The SEC makes clear that this applies to both trading bitcoin by the ETF (i.e. the ETF’s fund managers buy/sell bitcoin on unregulated crypto exchanges) and trading Shares in the ETF (i.e., traders buy/sell the ETF on the NYSE, which forces the ETF’s fund managers to buy/sell bitcoin). See Order Disapproving First Trust Skybridge Bitcoin ETF, pp. 37-43.

Trading in the fund is just as dangerous as trading by the fund. What if someone placed a $5 million buy order for GBTC -- would Grayscale have to fill that order immediately? That would surely influence the price of bitcoin. In other words, the SEC would probably like to see daily limits on trading in the fund, perhaps limiting themselves to buying 500 or so bitcoins per day, so as not to influence the price of bitcoin.

But there is the additional problem of the size of a spot bitcoin fund:

Any fund that becomes too large relative to the total bitcoin market poses its own danger for price manipulation. This is particularly problematic for Grayscale’s proposed bitcoin ETF. As of 2/4/22, Grayscale controls 643,606 bitcoins (3.1% of all bitcoins that will ever be in existence). A corrupt fund manager at Grayscale Investments could manipulate the price of bitcoin because of how many bitcoins Grayscale controls.

The elephant in the room that the SEC and applications for spot bitcoin ETFs ignore is the fact that non-U.S. crypto exchanges are the largest markets for bitcoin.

The crypto exchange Binance by itself has more weekly visits and more volume than the next 14 largest cryptocurrency exchanges! Binance was initially based in China, but now is registered in the Cayman Islands. And Binance is under investigation by the U.S. Department of Justice and IRS for money laundering and tax offenses.

To summarize the SEC’s arguments in this section:

  • While the CME bitcoin futures market is “regulated” and has a “surveillance-sharing agreement” with American stock exchanges, it is not a market “of significant size.” The bitcoin markets “of significant size” are the unregulated crypto exchanges, which do not have surveillance-sharing agreements with American stock exchanges.
  • Applicants for a bitcoin ETF need to show that the ETF itself would not become a predominant influence on the price of bitcoin. A bitcoin ETF with billions of dollars in AUM could become a predominant influence on bitcoin price (such as Grayscale’s Bitcoin Trust).

Conclusion and Volt Equity’s Commentary

The issues needing to be addressed largely cannot be controlled or changed by applicants for a bitcoin ETF:
  • Crypto exchanges must enter into a “surveillance-sharing agreement” with American stock exchanges.
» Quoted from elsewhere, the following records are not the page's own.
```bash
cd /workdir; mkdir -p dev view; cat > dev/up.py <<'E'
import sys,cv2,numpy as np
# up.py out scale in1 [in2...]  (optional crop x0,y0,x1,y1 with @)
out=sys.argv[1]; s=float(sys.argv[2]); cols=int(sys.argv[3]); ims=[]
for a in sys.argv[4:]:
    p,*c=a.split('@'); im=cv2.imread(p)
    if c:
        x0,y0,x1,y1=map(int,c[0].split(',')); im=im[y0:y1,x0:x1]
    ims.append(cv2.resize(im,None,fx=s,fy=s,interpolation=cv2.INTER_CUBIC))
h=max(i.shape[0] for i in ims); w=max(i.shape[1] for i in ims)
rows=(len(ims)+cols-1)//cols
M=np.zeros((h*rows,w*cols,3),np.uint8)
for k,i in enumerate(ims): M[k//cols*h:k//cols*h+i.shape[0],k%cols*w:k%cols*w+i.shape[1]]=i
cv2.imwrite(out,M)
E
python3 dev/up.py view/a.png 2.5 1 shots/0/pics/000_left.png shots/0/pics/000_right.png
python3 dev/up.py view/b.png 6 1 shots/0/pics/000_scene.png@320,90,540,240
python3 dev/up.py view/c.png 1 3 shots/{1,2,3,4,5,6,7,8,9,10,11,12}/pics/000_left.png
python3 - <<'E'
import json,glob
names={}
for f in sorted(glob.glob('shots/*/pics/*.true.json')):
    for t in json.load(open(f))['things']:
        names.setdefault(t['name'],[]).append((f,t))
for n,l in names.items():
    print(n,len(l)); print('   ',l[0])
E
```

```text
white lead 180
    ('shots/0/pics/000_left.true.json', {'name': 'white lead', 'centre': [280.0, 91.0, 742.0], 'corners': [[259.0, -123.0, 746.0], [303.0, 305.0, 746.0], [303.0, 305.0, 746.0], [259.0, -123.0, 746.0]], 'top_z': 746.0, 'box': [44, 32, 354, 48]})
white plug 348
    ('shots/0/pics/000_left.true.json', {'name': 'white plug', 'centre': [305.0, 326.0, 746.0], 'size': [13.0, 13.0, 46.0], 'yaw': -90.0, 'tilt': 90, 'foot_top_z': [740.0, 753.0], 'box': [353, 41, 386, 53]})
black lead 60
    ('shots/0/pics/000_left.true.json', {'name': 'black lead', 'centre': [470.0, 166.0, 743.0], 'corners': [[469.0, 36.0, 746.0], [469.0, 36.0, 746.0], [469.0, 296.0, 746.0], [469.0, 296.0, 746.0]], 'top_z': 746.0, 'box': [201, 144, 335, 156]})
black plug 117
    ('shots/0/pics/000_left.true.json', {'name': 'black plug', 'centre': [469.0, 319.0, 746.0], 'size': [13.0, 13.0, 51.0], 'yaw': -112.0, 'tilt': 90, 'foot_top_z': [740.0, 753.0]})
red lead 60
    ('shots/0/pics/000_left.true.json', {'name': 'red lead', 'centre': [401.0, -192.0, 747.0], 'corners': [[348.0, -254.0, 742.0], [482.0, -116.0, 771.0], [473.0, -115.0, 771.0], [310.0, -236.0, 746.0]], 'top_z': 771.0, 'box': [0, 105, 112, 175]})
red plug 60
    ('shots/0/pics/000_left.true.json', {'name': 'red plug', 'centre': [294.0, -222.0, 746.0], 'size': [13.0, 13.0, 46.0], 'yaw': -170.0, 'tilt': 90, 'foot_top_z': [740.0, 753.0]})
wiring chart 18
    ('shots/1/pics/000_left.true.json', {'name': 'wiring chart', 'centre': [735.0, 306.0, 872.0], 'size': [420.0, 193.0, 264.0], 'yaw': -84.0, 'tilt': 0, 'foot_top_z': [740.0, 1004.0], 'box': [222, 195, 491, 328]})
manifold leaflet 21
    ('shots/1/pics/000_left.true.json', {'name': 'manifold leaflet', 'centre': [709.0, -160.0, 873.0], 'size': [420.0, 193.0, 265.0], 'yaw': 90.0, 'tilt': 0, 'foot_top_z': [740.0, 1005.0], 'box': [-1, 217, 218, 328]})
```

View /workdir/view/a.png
This seems highly unlikely because of the loss of anonymity and customer privacy.
  • Crypto exchanges must be considered “regulated” according to the SEC; the current self-regulation is insufficient according to the SEC. Therefore, crypto exchanges must either voluntarily register with the SEC (none have done so yet), or Congress needs to force crypto exchanges to register with the SEC (no such legislation is pending).
  • Non-U.S. crypto exchanges (especially Binance) dwarf U.S. crypto exchanges in volume and the American government has no authority to force regulation upon non-U.S. crypto exchanges.
  • While the CME bitcoin futures market is “regulated” and has a “surveillance-sharing agreement” with American stock exchanges, it is not a market “of significant size.”
The requirements for SEC approval are extremely high, making us wonder whether any bitcoin ETF will be approved any time soon. We believe that many fund managers are conveying more optimism regarding a spot bitcoin ETF than is warranted based on a careful reading of the SEC’s Disapproving Orders.